In this study, a thermoplastic glass fibre-reinforced material was investigated regarding its temperature and load-dependent creep behaviour. The unidirectional material shows a complex creep elongation with a non-linear, load level-dependent creeping, consisting (during the time period investigated) of primary and second creeping. The creeping behaviour is sensitive to the temperature and to the anisotropic characteristics of the material. Starting from these experimental results, two characteristic creep curves for normal stress condition transverse to the fibre and in-plane shear stress have been derived using an extended Burgers approach. An interpolation model between these characteristic creep curves was presented which is based on the ideas of the 3-D Puck criterion. The developed model was validated against the experimental data by comparing test at room temperature, 50°C and 80°C in combination with a load level of 15%, 20% and 30% of the strength limits and for fibre reinforcement orientations of 0°, 90° and 45°. The developed approach was able to capture the physical behaviour for all these conditions with an average deviation of 6.9% after 20 h and 3.8% after 140 h for transverse applied load and of 2.5% at 20 h and 9.6% after 140 h for 45° applied load.
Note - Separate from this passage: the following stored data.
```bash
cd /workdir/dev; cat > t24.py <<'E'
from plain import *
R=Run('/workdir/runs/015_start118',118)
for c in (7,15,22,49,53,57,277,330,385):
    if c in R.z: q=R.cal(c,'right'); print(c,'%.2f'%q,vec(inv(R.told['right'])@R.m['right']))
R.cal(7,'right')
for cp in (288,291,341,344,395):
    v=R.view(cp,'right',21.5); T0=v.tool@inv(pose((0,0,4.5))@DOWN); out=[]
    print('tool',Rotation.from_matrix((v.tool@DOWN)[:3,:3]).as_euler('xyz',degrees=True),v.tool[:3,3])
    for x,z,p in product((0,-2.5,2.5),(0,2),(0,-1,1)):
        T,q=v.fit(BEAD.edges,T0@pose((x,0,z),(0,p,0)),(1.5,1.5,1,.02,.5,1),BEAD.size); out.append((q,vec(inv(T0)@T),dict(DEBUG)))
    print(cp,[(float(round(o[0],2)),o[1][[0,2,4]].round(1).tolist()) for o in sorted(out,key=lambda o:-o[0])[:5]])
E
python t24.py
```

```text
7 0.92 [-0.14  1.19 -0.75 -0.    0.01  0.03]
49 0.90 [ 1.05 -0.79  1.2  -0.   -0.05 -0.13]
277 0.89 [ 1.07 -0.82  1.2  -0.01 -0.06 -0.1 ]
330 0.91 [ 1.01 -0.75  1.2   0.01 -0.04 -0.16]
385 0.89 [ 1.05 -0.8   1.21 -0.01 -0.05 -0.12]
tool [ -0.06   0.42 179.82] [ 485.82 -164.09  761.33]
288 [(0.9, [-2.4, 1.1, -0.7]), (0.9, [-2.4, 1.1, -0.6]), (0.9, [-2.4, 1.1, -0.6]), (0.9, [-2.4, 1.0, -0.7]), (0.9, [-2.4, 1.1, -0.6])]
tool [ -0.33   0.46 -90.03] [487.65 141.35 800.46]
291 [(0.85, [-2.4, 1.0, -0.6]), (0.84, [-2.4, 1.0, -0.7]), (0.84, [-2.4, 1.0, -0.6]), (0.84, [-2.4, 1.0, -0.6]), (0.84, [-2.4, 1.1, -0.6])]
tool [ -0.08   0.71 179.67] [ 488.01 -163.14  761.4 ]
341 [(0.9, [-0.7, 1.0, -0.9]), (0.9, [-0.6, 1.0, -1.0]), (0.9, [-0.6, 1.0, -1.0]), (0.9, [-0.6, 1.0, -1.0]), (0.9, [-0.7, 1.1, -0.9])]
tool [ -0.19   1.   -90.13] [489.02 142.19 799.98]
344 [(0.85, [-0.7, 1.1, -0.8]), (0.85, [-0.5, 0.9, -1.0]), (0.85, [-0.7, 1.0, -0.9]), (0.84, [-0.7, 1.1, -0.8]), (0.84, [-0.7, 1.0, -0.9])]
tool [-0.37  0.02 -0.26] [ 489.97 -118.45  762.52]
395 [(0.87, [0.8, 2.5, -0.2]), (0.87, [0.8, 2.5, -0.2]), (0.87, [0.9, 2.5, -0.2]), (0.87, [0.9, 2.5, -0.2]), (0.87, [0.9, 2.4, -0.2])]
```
The model was then applied to a complex lay up. This validation shows reliability of the developed approach with an accordance of 5.4% at 20 h and 13.5% after 140 h. For the complex lay up, the accordance is not sufficient, and further research is needed to understand the creep behaviour in the laminate. The presented approach is, however, able to reliably represent the creep on the ply level. In addition, further investigation regarding the ability to extrapolate the behavior between 144 h of testing and the full lifetime of a structure are required to ensure the reliability of the developed approach.